Suppose the creativity in the toy came from one of the engineers — then, does the residual value of the $50 million come from the fact that the business owner exploited the engineer’s creativity without giving anything in return? Of course not. If the engineer thinks his creativity was not being adequately rewarded, he could find another company that offers higher pay.
In a free market, a balance will ultimately be struck in matching skills and ambition with capital. Business owners who demand unreasonable profits will lose to the competition or be unable to attract talent. In addition, since waiting for a return on invested capital delays spending or other enjoyment of that capital, the profits are also due to the efforts of the investor. Therefore, it’s normal that an additional sum will be gained in return. The principle is no different than lending at interest.
There also are many “accidental” factors involved in deciding the value of a commodity. Such accidental factors can only be reasonably explained by a frame of reference founded on traditional beliefs and culture.
In certain situations, the creation and destruction of value can be entirely unrelated to the question of labor. A diamond worth $10 million today may have been worthless five thousand years ago because no one wanted it. A barren patch of land inherited from a grandfather could suddenly be one hundred times more valuable due to the prosperity of a nearby city or the discovery of rare-earth metals underground. Here, the increase in value involves no labor. Such vast, unexpected wealth is simply a matter of good fortune. Both Western and Eastern cultural traditions recognize that fortune is a form of divine blessing.
In order to demonstrate the “rationality” and “necessity” of state ownership, Marx concocted the exploitation theory based on surplus value, which turned the economic activities that people engage in as a normal part of life into negative and unethical behavior. His theory poured hatred and scorn on the existing economic order as part of his attempt to undermine and overthrow it.
In fact, the employers and the workers, the landlords and the peasants, form a community of shared interests. Their relationship should be one of cooperation and interdependence; each group supports the other to survive. Marx deliberately exaggerated the differences between classes, seeing them as absolutes — like the antagonism between mortal enemies.
There are good and bad people among employers, just as there are among workers. In economic exchange, what should really be exposed and sanctioned is anyone who violates ethical standards. The basis of judgment should be moral character, not wealth.

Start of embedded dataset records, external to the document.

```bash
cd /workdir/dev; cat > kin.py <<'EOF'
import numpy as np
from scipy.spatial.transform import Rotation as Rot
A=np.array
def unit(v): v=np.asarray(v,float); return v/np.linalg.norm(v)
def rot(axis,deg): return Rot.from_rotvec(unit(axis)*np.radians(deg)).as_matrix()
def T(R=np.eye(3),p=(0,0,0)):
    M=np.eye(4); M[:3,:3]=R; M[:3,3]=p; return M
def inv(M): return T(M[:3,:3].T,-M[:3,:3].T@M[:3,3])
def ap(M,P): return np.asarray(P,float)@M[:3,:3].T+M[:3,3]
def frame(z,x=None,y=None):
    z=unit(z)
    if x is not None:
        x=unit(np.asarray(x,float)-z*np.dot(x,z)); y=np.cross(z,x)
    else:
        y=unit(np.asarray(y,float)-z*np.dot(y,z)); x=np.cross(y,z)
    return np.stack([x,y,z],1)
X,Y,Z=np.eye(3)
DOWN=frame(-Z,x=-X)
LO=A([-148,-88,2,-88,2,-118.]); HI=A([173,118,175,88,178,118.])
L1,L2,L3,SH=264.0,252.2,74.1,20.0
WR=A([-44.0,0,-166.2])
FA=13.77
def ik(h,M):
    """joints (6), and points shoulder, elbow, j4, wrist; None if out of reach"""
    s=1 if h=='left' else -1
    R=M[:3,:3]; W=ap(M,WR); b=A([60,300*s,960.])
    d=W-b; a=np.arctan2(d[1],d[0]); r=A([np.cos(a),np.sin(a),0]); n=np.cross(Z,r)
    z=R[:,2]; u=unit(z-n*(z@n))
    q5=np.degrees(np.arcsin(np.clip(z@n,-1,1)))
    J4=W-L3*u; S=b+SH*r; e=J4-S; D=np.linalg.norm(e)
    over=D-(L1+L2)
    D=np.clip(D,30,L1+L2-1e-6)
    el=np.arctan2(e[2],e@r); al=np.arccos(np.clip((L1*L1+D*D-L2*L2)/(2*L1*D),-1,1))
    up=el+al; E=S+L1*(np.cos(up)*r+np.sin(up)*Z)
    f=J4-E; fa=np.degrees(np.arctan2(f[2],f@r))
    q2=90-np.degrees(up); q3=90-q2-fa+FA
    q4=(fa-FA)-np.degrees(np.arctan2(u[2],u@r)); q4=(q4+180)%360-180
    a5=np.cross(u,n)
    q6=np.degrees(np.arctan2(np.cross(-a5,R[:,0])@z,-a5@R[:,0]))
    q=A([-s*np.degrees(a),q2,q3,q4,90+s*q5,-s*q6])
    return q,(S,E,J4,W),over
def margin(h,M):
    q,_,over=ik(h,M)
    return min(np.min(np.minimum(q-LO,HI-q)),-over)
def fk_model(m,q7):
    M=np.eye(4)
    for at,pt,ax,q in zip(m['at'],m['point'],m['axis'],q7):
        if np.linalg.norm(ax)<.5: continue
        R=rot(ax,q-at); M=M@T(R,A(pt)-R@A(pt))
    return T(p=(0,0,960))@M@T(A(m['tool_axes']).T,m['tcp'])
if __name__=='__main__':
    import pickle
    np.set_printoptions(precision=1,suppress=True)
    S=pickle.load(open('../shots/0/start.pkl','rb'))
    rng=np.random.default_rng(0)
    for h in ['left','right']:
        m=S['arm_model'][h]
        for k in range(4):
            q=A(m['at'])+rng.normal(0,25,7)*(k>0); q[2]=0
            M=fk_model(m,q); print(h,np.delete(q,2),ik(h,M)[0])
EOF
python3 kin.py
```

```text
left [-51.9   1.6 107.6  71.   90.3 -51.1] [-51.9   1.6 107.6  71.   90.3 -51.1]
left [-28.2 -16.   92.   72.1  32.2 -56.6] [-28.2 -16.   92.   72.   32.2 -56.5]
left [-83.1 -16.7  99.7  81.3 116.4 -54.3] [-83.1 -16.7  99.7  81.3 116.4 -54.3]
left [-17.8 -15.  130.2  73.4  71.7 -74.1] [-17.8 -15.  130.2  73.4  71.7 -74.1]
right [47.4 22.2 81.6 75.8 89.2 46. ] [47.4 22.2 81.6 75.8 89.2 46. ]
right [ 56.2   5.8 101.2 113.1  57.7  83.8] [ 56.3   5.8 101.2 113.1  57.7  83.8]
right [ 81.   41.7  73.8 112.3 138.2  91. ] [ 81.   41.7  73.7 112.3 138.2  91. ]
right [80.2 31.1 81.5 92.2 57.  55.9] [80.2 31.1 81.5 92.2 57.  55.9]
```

People can change their economic and social status through their own efforts. Workers can become investors through the accumulation of wealth. Investors can become workers due to failures in their investments. The role of labor and investors in modern society often changes. Most people also play both roles — putting the profits they made into future productive capacity, thus creating employment, increasing social wealth, and benefitting the general public. Even the founder of the US labor union movement said, “The worst crime against working people is a company which fails to operate at a profit.” [41]
The absurd “surplus value theory” affixes the label of “exploitation” to the normal activities of landowners and capitalists. It has incited incalculable hatred and struggle, muddled thinking, and has destroyed the lives of millions.
6. Hatred and Jealousy: The Origin of Absolute Egalitarianism
Communism advocates absolute egalitarianism. Superficially, this may sound like a high-minded aim, leading many to blindly believe it is righteous. In reality, it evokes hatred and jealousy, as people believing in absolute egalitarianism can’t tolerate the success of others, or others being wealthier and having better lives, easier work, and more luxurious living conditions. Everyone must be equal, and believers say, “I should have what you have, and I can get what you get.” In such a worldview, everyone is equal and the whole world is the same.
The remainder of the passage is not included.